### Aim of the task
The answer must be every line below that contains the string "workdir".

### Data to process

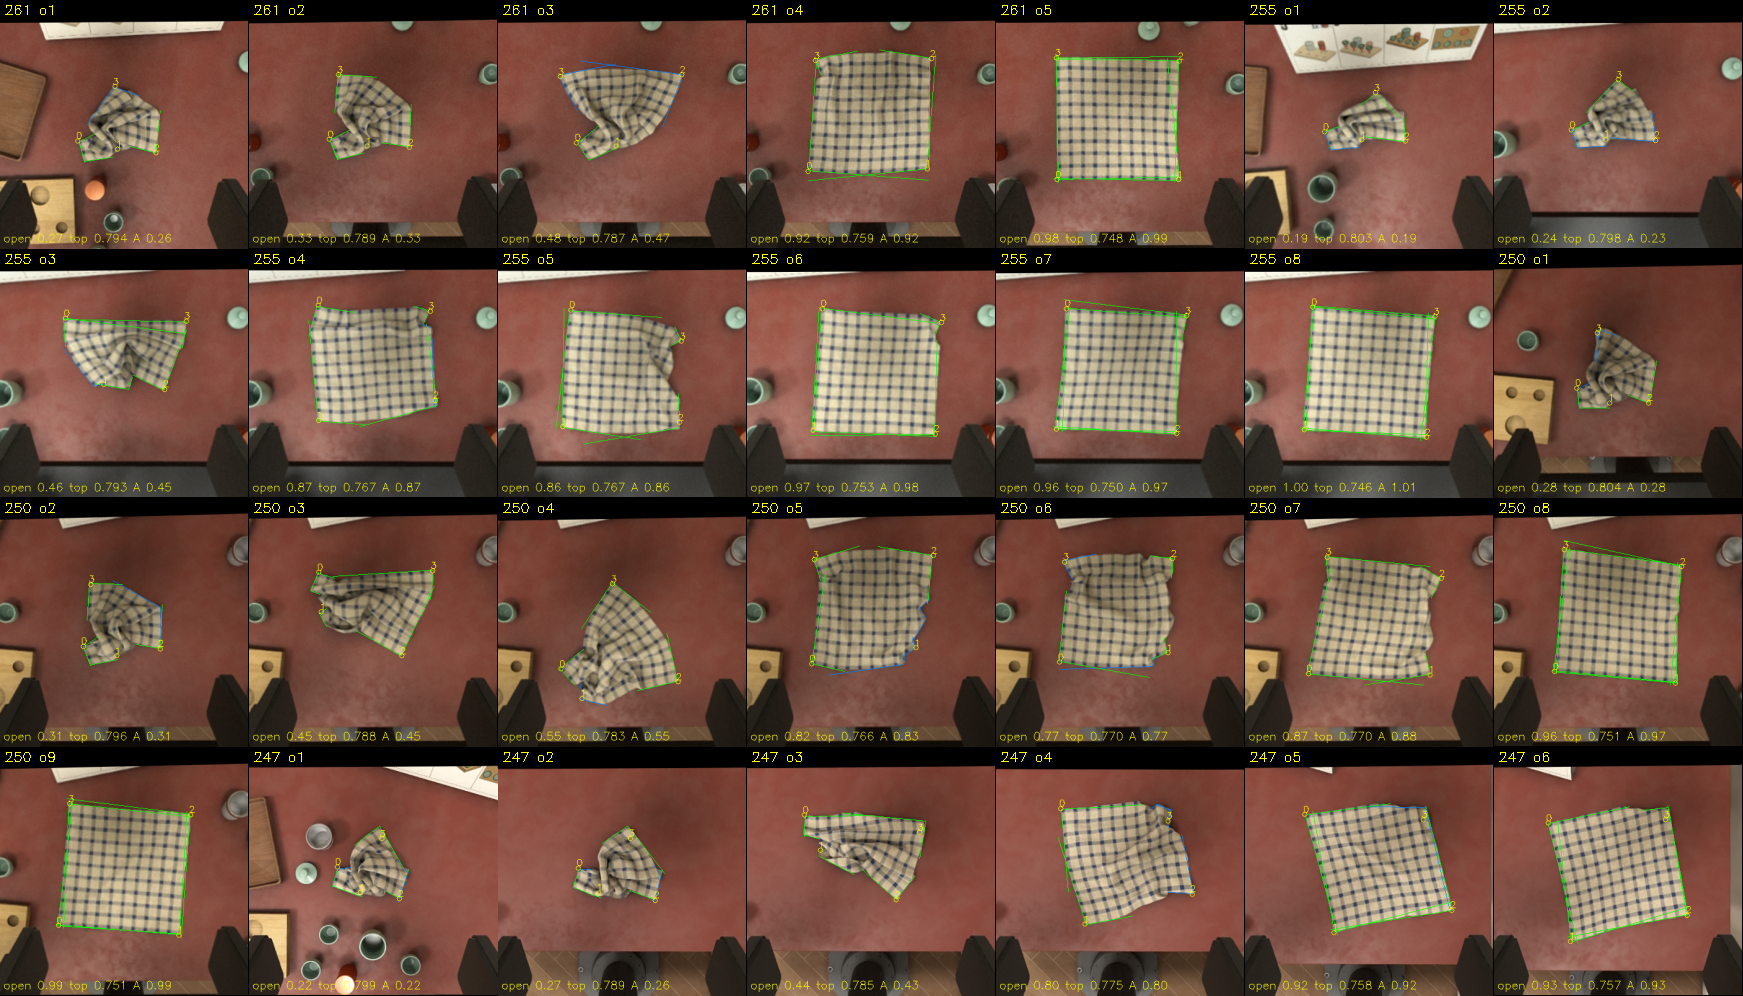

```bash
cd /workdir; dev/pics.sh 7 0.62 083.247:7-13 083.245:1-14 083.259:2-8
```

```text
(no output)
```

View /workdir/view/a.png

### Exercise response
cd /workdir; dev/pics.sh 7 0.62 083.247:7-13 083.245:1-14 083.259:2-8
View /workdir/view/a.png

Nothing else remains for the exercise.